Immunopositivity (staining intensity) of both immunofluorescence analyses were evaluated by measuring 25 random lymphocytes for each patient at each time of blood withdrawal. The quantitative analyses were computed by two independent observers blinded to the patient treatment using an optical fluorescent microscope equipped with an image analyser (Image Pro Plus, Milan, Italy).

4.8. Statistical Analysis

Sample size calculations were not done for the present study; all patients enrolled in the MelaSed study [27] presenting a mechanical ventilation length estimated at ICU admission higher than 8 days were invited to participate in this part of the study. Sex was not considered a factor in the statistical analysis of the data.

The patients’ baseline characteristics and single-observation outcomes were analysed by Student’s t-test, Wilcoxon rank-sum test, Poisson regression, and by the Fisher exact test, according to the variable type and to the normality of the distribution. Analyses for repeated measures were performed for outcomes recorded repeatedly during the ICU stay. Comparisons were made by population-averaged Poisson models or by cross-sectional time-series regression models for the repeated measures. Statistical analyses were performed with the statistical package Stata 12 (Stata Corporation, College Station, TX, USA).

5. Conclusions

Enteral administration of melatonin was adequate to obtain pharmacological levels even in the early phase of critically-illnesses, with a favourable pharmacokinetic profile. The administration of melatonin enhanced the total antioxidant capacity of the blood, with a potential beneficial role in critically-ill patients, due to its immunomodulatory and antioxidant properties.

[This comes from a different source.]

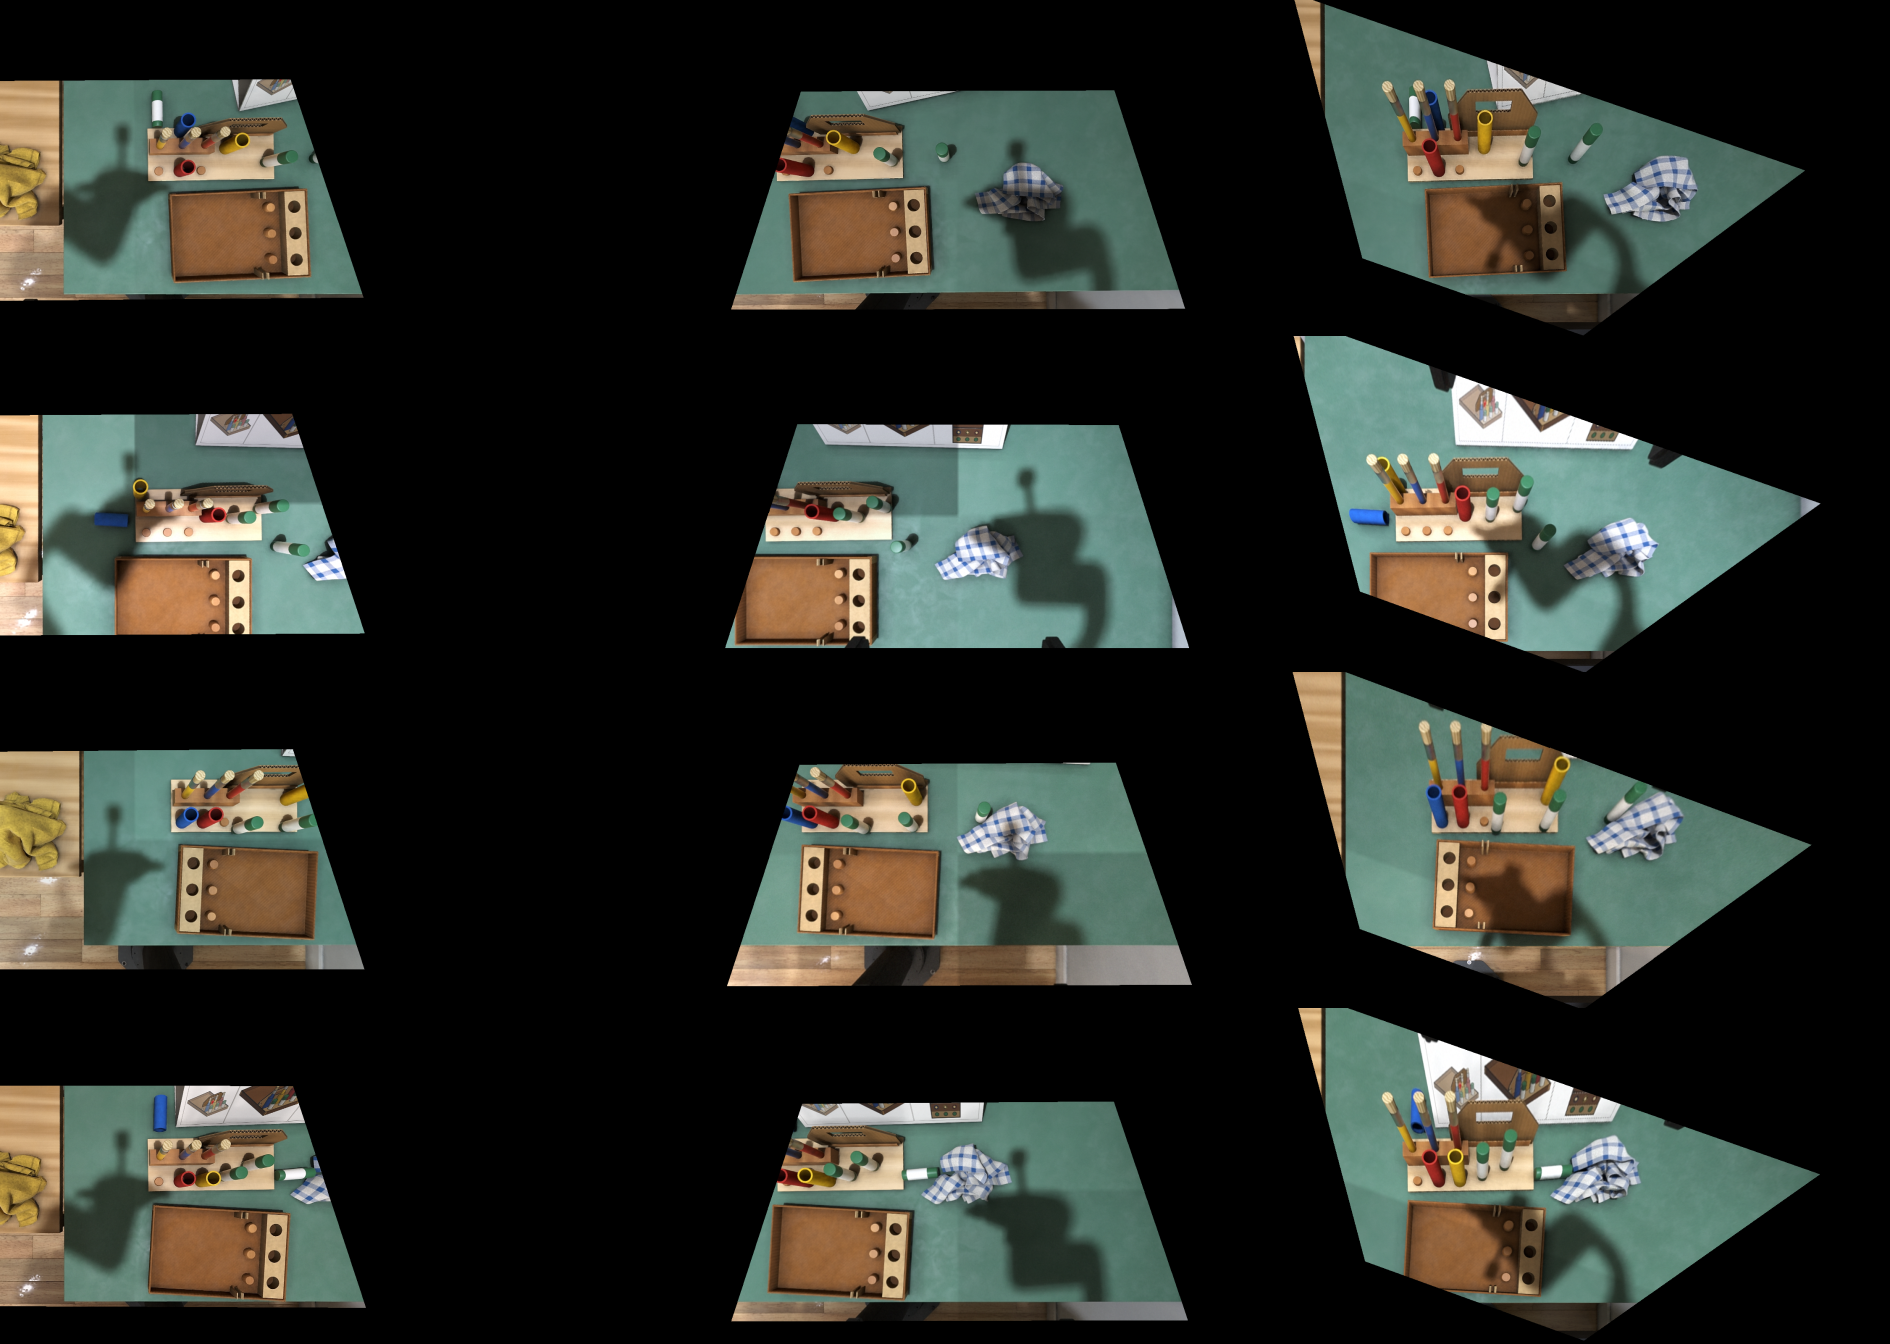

Since melatonin supplementation could be useful in ICU patients, without clinical side effects [27] and with a decreased oxidative stress proportional to higher blood levels, we suggest an enteral administration of doses adequate to maintain pharmacological values during the whole night period. This goal could be achieved by the administration of 3 mg twice (for example: 20:00 and midnight), or with a dosage not lower than 10 mg in one only evening administration.